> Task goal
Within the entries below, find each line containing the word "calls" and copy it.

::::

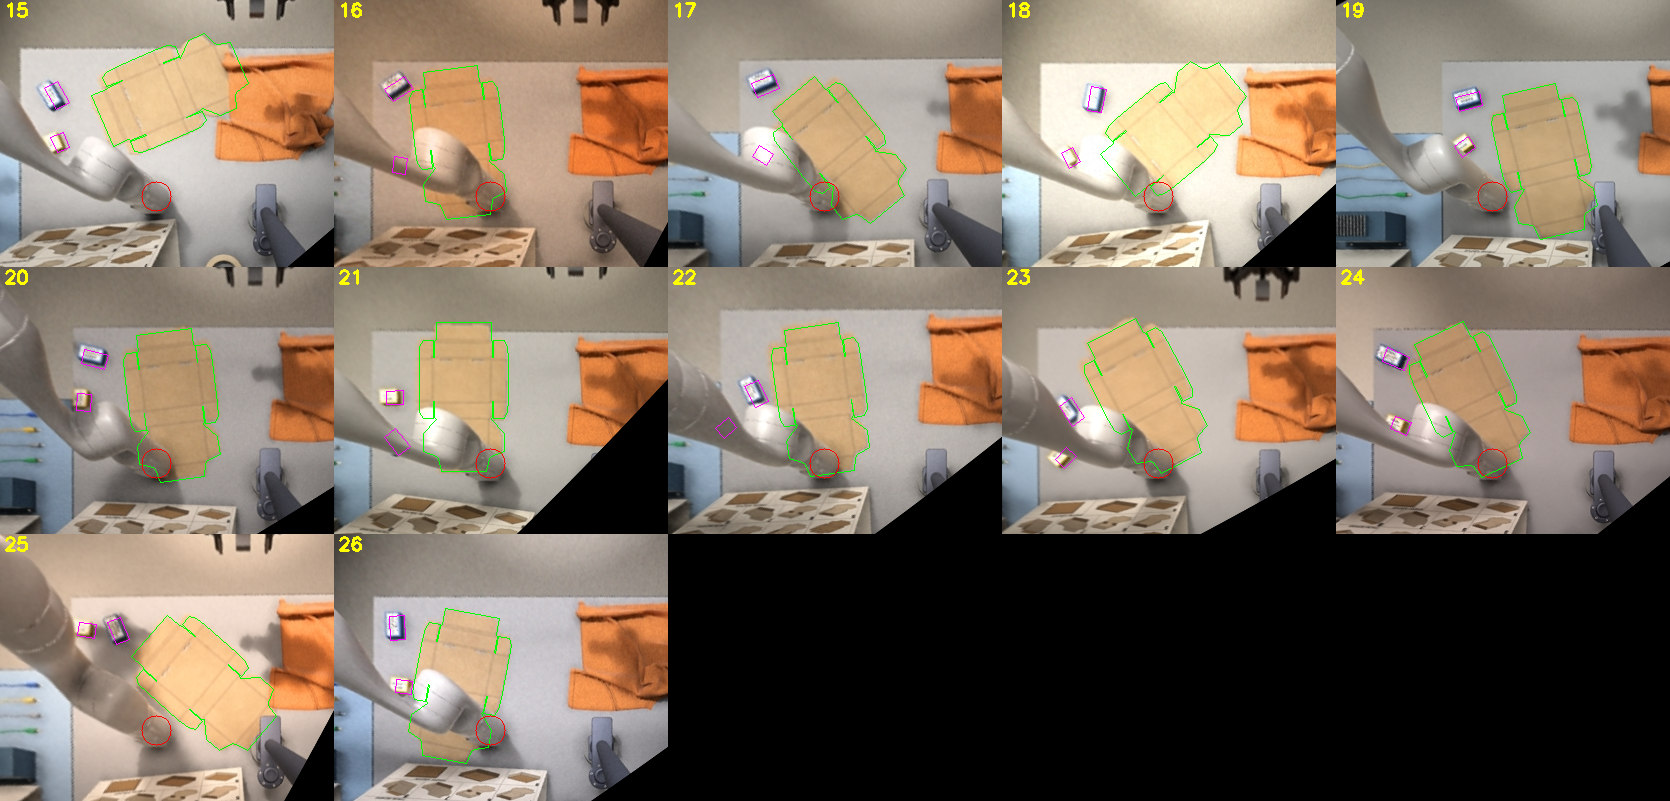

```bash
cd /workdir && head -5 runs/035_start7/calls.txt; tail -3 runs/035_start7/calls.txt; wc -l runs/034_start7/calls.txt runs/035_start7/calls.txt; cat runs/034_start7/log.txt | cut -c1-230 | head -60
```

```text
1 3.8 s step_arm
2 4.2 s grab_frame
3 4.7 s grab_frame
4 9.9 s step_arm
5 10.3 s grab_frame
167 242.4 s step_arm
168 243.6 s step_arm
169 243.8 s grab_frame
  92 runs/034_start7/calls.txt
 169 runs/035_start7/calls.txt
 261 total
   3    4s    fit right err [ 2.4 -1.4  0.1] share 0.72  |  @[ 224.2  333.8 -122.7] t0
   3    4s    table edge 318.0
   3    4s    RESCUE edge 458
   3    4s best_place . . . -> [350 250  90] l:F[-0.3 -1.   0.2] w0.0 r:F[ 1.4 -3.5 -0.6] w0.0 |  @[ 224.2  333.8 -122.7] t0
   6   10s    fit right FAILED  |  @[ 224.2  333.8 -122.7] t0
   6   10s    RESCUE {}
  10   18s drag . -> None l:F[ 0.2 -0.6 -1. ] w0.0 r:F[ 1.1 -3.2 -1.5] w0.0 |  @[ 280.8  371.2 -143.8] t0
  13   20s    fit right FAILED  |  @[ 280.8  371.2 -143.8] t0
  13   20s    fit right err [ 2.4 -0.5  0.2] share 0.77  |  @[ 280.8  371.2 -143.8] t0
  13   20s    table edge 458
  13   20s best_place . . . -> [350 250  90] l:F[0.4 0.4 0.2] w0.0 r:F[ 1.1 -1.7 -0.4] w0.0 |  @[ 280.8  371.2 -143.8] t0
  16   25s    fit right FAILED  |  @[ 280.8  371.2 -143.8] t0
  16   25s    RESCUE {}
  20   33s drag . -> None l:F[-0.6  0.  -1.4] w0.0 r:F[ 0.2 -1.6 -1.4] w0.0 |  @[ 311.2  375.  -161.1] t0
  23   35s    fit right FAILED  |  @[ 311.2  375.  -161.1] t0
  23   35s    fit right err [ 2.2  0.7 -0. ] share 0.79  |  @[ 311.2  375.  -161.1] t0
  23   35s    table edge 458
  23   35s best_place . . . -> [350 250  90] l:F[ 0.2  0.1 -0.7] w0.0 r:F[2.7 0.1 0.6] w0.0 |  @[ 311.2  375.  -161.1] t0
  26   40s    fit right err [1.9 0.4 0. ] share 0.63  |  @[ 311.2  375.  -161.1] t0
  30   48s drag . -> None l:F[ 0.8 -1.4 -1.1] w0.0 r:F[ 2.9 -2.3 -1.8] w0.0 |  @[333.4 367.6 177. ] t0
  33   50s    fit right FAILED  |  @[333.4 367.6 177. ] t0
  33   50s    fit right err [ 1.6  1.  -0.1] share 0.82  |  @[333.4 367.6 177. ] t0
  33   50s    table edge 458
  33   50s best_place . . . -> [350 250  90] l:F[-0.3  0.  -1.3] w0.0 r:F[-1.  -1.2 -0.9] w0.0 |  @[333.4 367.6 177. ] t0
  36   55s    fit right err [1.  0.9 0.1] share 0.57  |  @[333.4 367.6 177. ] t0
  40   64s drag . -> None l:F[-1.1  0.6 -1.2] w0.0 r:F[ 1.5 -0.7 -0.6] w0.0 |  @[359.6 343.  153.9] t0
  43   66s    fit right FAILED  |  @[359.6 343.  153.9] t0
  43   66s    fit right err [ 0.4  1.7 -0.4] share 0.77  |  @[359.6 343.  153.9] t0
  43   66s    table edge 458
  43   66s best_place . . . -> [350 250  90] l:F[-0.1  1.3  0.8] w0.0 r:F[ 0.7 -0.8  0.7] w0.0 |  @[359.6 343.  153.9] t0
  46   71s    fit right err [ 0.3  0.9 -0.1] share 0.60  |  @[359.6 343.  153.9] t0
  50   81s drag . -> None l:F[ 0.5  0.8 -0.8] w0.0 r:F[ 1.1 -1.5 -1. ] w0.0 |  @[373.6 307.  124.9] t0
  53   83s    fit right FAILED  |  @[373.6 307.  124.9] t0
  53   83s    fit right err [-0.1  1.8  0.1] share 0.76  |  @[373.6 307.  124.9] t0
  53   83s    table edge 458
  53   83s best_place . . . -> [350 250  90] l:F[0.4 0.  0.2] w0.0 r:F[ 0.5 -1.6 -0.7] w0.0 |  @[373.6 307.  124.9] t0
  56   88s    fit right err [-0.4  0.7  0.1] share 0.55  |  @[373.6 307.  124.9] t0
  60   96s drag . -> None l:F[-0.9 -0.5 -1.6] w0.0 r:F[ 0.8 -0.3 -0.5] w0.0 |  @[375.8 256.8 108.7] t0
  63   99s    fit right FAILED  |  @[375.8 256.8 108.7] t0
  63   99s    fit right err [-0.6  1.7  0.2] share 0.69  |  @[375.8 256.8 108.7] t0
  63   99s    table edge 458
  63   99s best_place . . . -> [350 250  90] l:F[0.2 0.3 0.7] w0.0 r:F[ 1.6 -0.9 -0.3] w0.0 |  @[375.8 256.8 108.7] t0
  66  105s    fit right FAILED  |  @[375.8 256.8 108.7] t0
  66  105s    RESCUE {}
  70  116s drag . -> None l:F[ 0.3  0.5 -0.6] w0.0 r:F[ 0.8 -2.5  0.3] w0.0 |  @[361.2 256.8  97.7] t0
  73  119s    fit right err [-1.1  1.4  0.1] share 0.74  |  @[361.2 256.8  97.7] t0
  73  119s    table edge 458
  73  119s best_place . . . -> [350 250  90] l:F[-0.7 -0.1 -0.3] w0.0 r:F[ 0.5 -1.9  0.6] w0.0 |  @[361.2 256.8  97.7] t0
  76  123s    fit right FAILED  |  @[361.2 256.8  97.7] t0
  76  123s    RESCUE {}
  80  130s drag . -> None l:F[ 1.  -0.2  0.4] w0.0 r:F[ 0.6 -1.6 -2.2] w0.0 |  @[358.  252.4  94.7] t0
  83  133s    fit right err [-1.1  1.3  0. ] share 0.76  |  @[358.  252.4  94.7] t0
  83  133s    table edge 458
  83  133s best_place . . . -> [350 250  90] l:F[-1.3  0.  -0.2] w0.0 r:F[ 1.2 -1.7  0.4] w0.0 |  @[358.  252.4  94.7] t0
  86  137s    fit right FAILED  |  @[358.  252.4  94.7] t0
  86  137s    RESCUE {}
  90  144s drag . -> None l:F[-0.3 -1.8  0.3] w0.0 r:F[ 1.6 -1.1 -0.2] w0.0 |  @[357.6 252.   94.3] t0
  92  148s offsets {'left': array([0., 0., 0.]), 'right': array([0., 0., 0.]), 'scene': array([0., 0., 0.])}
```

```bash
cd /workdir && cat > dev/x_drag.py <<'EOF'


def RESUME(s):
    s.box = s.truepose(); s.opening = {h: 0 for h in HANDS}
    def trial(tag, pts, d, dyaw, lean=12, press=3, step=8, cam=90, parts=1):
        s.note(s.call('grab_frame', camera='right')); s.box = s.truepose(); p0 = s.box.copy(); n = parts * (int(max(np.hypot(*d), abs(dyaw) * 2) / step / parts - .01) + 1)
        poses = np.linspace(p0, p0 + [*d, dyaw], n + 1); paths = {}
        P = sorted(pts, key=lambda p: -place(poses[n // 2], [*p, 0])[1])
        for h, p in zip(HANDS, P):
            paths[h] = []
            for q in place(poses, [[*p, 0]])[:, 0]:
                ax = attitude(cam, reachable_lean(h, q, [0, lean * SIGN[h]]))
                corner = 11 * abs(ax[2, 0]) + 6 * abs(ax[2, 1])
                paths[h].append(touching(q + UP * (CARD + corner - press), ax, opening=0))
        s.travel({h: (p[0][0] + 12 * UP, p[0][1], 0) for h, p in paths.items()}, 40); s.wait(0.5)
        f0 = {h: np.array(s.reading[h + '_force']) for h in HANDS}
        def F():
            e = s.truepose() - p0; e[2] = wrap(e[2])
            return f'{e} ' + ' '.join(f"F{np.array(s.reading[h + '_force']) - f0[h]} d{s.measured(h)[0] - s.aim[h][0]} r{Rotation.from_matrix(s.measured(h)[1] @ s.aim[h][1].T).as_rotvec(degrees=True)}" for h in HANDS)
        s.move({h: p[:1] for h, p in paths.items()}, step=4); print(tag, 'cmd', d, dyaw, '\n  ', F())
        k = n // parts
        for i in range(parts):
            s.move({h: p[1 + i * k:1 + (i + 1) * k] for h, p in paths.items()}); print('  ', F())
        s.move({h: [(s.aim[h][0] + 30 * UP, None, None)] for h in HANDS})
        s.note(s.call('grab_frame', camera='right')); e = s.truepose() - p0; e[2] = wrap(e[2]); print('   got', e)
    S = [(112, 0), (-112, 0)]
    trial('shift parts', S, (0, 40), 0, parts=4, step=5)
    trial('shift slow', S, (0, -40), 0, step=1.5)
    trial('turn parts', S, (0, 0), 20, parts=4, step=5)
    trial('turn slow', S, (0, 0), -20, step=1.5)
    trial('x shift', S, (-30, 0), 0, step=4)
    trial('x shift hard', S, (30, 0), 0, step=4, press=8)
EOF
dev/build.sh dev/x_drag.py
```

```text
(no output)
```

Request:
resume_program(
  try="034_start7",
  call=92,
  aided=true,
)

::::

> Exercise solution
cd /workdir && head -5 runs/035_start7/calls.txt; tail -3 runs/035_start7/calls.txt; wc -l runs/034_start7/calls.txt runs/035_start7/calls.txt; cat runs/034_start7/log.txt | cut -c1-230 | head -60
  92 runs/034_start7/calls.txt
 169 runs/035_start7/calls.txt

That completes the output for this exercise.